Beispielrechnungen ohne Verbraucherreaktion

Einsatz von RFIDs nicht für alle profitabel

17.03.2004 von Patrick Goltzsch
Unterschiedliche Szenarien für Handel, Logistik und Produktion zeigen, dass der Einsatz von Funketiketten nicht überall lohnt. Vornehmlich der Handel profitiert, während die Technik für Produzenten noch zu teuer ist, so eine Analyse von Soreon Research.

Zur Berechnung der Wirtschaftlichkeit von RFIDs (Radio Frequency IDs) spielen die Analysten den Einsatz der Funketiketten in einem Kaufhaus, einem Supermarkt, einem Logistik-Zentrum, und in der Produktion eines Textil- sowie eines Nahrungsmittelherstellers durch. Während die Produktivität besonders am Ende der Lieferkette steigt, zahlt sich die Investition für die Produzenten nicht aus.
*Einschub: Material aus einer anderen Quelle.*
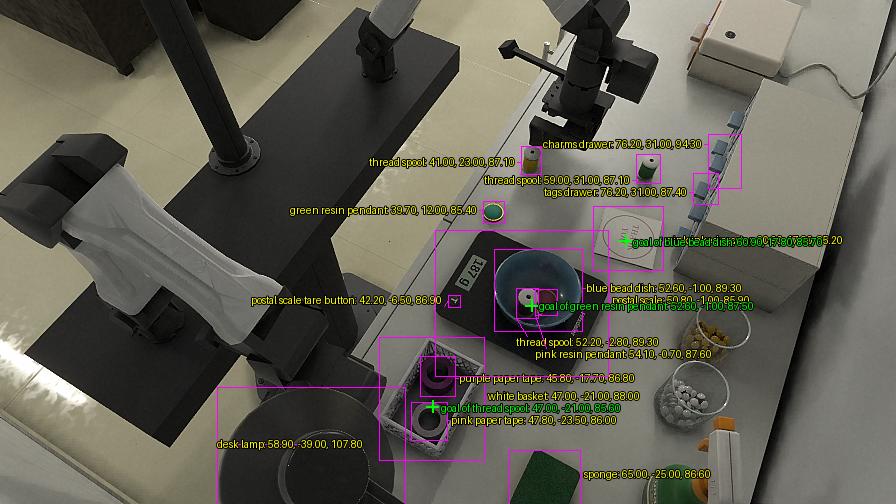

RFIDs oder Transponder sollen in absehbarer Zeit die Strichcodes auf den Waren ablösen. Der Idee nach könnte eine staubkorngroße Etikette ein Produkt individuell kennzeichnen. Werden die RFIDs von einem Sender über eine bestimmte Frequenz angesprochen, senden sie ihre ID zurück.

Die Technik ließe sich etwa in Supermarktregalen anwenden, die selbsttätig den Füllstand überwachen. Angestrebt ist vornehmlich die vollständige Transparenz der Lieferkette. Doch der Phantasie sind hier wenig Grenzen gesetzt und dementsprechend prophezeite das an der Entwicklung Funketiketten beteiligte Auto-ID-Center schon ein "Internet der Dinge".

Die Umsetzung scheitert bislang vor allem am vergleichsweise hohen Preis der Etiketten. Bei derzeit über 40 Cent pro Transponder geht die Rechnung nur für den Einzelhandel auf, so die Analyse von Soreon. Da wundert es wenig, dass etwa die Handelskette Wal Mart ihren Lieferanten ab 2005 die Auszeichnung von Packstücken und Paletten mit RFIDs vorschreibt. Dasselbe verlangt die Metro ab November von 100 Zulieferern unter anderem für den Kaufhof und ihre Real-Supermärkte.

Soreon geht davon aus, dass der Einzelhandel seine Prozesse mit Hilfe der Funketiketten deutlich effizienter strukturieren kann. Warenhäuser könnten in weniger als einem Jahr die Kosten der Investition durch Einsparungen und Mehrumsätze wieder hereinholen. "Regalpflege, Inventur und Kassiervorgang enthalten viel manuelle Arbeit. Durch RFID lassen sich diese Prozesse massiv verkuerzen und optimieren", sagt Forschungsleiter Steffen Binder.

Während der Einsatz von Funketiketten sich in Warenhäusern schnell bezahlt macht, bräuchten Supermärkte zwei Jahre damit sich die Investition amortisiert. In der Logistikbranche, die etwa die Sortierung von Packstücken automatisieren könnte, bräuchte der Prozess vier Jahre.

Während Handel und Logistik durch die Einführung der Funketiketten profitieren würden, lohnt ihr Einsatz im produzierenden Gewerbe nicht, so die Marktforscher. Die Produktion ist in der Regel schon hoch effizient. Hier sei der Preis mit über 40 Cent noch zu hoch. Der Einsatz lohne erst bei einem Stückpreis von deutlich unter fünf Cent.

Soreon macht diese Beispielrechnungen ohne die Verbraucher. Besonders unter Verbraucherschutzorganisationen und Datenschützern herrscht Unbehagen über die mit den Funketiketten verbundenen Möglichkeiten der Datensammelei. So war zuletzt die Metro ins Gerede geraten, weil sie für ihren "Future Store", in dem die Kette neue Technologien erprobt, mit RFIDs augestattete Kundenkarten verteilte. Nach massiven Protesten und einem schwer abschätzbaren Image-Schaden machte die Metro schließlich einen Rückzug. Auch der Textilhersteller Benetton hatte nach Verbraucherprotesten im Frühjahr des vergangenen Jahres den Großauftrag für RFIDs bei Philips storniert.

Die technische Lösung des Datenschutzproblems ist mit löschbaren Etiketten bereits gefunden. Doch bei der Umsetzung muss noch Überzeugungsarbeit geleistet werden.